A New Season

Here it is the last week of February and spring fever seems to have hit.  Hard.  I'm posting on here again (I love using this as my garden journal) and planning, designing and imagining how and where to plant more things and I'm also pondering priorities.  I've created a couple of rough images as I've explored ideas, colors and sizes of plants.  Now I need to get into the detailed planning of it; maybe even get out some graph paper. Also, since I still can't afford to finish the whole yard it is very  challenging to decide whether I should continue to spread out the plantings and add a couple of trees and shrubs to designated shrub bed in our yard or if I should concentrate on one area only so I can feel like it is finished (or at least well on it's way).  With a backyard wedding happening here in late spring I am anxious that the yard look as good as possible.

Most of the yard is still covered with snow which makes it difficult to really see how the yard fared through the winter. There are a couple of areas where the lawn is exposed and we were disappointed to see significant vole damage. Rob actually kicked a dead vole onto the sidewalk from the exposed lawn that is covered with their runs (that's how we know they are voles and not mice) and as we were looking at it another one popped it's head out of the grass.  I shrieked a little bit (Why?  Why is that the reaction I have?) and then said, "Stomp on it!"  Rob hesitated for a minute, and then, bless his heart, tried but it ran away.  He hates killing them but he hates the damage they do more.  He would have felt awful if he'd actually stomped on it and killed it but nevertheless; we are renewing our efforts and putting poison in the holes that we are finding.  Also, next winter we are definitely laying pvc traps for them.  I talked to a friend in the area who uses them and swears by them.  She says they set out about twenty traps and she keeps them well stocked.  She even smears peanut butter on the bait to make sure the critters come and get it.

I need to go out and do a little pruning on some of the trees, especially the crabapple in the front yard and possibly the maple.  We lost our little London Plane Tree to an early, heavy snow.  It hadn't dropped any of its leaves yet and the branches were just too weak and small to hold the weight of the snow load.  The poor tree snapped in right in half.  I am really disappointed, but I think I won't replant that same tree unless we decide that we can afford one with a substantial caliper.  As I'm looking out the window the few remaining branches on that tree still have their leaves and that seems like it could create problems in the future if we get another winter with heavy snows.

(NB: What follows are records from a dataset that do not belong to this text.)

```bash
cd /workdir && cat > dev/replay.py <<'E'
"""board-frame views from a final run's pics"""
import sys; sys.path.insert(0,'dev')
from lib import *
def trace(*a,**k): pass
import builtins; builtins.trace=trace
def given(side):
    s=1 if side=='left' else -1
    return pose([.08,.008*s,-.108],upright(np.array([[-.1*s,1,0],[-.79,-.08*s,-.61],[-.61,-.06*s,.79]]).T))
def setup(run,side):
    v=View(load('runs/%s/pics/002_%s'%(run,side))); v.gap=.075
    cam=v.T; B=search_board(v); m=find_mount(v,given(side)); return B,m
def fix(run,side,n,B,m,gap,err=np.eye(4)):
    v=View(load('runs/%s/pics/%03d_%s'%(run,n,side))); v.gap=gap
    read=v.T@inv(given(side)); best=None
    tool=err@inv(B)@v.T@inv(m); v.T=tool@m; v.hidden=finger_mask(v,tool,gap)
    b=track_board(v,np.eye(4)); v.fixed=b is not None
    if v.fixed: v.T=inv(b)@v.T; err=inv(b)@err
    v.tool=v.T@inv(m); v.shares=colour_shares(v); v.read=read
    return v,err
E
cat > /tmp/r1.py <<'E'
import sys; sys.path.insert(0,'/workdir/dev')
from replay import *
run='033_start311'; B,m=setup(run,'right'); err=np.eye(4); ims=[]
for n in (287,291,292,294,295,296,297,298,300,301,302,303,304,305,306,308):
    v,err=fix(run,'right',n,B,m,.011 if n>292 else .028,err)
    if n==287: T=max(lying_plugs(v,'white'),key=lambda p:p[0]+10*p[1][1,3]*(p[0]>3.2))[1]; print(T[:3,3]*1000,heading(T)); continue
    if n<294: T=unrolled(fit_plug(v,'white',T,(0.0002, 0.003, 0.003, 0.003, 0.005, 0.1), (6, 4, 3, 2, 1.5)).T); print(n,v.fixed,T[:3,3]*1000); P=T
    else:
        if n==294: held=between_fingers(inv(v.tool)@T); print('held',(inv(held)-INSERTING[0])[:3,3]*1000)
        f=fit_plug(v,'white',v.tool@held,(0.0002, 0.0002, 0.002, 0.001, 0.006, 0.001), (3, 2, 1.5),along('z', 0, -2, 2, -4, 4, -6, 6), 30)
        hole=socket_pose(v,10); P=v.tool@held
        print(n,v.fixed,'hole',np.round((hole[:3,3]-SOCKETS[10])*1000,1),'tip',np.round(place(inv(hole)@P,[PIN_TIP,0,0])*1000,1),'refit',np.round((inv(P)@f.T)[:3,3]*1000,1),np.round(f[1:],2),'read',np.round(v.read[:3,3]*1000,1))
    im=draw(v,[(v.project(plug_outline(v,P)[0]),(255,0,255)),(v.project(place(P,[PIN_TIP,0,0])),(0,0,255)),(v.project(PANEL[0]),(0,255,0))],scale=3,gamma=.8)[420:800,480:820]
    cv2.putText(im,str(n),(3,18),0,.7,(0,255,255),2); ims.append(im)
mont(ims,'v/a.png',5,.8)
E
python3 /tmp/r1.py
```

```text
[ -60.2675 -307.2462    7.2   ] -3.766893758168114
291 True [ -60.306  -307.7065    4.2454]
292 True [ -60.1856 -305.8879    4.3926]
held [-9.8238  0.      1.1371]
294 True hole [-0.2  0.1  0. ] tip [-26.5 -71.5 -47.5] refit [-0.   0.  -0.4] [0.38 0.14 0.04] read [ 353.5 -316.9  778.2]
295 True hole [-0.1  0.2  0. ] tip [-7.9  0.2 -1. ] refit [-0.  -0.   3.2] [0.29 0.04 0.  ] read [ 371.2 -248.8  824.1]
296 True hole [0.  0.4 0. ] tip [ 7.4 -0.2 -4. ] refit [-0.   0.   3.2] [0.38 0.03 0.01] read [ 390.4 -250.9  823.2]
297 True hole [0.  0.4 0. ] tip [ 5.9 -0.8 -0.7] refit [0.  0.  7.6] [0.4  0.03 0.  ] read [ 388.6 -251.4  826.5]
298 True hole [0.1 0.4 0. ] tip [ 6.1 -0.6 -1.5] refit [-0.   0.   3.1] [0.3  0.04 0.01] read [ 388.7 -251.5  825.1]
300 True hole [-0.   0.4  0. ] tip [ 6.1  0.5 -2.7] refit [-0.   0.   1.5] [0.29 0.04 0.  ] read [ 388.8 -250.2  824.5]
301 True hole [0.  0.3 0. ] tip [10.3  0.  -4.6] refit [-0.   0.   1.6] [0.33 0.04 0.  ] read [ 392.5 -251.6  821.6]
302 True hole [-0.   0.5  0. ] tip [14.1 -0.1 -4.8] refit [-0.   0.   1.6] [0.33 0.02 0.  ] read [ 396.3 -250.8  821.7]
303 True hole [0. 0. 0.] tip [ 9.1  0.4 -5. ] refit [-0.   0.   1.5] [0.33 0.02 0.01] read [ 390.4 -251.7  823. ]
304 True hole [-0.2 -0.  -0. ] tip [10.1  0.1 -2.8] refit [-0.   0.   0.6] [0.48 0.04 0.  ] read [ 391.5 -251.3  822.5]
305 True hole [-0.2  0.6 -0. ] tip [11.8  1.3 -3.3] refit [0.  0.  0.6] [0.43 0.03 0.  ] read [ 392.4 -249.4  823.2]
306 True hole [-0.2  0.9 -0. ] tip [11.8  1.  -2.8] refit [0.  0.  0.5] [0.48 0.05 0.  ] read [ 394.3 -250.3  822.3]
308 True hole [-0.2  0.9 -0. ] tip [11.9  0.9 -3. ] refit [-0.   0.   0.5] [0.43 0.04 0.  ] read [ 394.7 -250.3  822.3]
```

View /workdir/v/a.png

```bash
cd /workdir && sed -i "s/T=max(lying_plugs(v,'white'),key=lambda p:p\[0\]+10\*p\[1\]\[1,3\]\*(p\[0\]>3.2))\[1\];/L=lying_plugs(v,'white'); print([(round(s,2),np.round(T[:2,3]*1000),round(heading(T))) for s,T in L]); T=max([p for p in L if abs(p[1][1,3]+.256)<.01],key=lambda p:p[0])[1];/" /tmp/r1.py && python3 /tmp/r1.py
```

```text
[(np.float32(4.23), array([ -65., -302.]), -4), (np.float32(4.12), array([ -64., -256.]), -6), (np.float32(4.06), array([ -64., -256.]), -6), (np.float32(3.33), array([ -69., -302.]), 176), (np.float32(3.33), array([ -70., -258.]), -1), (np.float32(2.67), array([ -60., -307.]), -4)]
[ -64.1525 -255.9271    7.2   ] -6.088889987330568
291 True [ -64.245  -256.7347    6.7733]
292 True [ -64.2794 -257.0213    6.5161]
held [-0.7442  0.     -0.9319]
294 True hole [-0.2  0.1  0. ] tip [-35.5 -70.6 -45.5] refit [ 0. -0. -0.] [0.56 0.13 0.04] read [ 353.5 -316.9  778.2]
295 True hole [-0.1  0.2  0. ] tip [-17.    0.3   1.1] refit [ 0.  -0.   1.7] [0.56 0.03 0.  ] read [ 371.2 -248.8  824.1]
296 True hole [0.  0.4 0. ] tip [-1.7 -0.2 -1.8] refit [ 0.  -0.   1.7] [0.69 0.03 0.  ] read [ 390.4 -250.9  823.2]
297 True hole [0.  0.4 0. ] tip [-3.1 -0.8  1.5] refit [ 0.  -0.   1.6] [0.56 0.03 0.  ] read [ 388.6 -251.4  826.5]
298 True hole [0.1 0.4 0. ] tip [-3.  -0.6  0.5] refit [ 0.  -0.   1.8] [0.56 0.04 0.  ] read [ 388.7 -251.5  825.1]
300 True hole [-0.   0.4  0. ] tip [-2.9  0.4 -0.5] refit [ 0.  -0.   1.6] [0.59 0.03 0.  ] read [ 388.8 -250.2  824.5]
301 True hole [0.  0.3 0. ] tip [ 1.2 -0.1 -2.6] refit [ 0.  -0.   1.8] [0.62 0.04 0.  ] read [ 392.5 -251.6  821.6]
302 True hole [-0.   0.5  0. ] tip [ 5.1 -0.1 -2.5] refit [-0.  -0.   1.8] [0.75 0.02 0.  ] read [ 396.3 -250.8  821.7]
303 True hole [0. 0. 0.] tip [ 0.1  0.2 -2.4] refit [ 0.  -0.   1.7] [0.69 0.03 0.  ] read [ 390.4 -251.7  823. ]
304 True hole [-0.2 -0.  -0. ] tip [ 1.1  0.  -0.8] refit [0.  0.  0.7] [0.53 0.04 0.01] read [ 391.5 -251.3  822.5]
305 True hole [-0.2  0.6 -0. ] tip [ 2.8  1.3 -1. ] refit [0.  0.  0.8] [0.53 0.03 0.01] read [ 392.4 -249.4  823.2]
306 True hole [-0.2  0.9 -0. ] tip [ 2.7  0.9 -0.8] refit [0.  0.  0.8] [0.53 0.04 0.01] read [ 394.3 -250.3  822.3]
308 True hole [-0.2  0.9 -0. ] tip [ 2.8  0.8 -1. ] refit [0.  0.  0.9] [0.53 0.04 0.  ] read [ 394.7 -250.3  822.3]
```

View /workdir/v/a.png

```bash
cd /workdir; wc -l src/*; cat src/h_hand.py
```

I also need to cut down the Caryopteris and the perennials and ornamental grasses.  If I do them as the snow melts area by area it won't feel so overwhelming.  I noticed that the deer ate the Elijah Blue Fescue.  They haven't done this before, but so far it just looks like the grasses got a really good haircut.  They are still green and growing so hopefully they will recover.  I need to review what to do with the Lavender.  I didn't cut it at all last summer and there are actually still a couple of dried blooms on each of the plants.

Another decision Rob and I have to talk about is is spraying the Chokecherry bushes in the gully with dormant oil.  Every summer they are infested with fall webworms (based on my research that is what I believe we have).  The arborist that took care of the broken limb on the Bigtooth Maple suggested that spraying in late winter might help keep them from infesting the bushes.  Reading various sources online suggest breaking up the bags when they occur and then using an insecticide.  I'd rather try the dormant oil first because I love the birds that visit our yard and am trying hard to avoid the use of excessive insecticides.

The weeds are coming up with a vengeance though.  Everywhere the snow is melted, the sun shines and warms the soil and since I have no spring bulbs planted yet (I must remember to do that next fall) the weeds are my first sign of spring.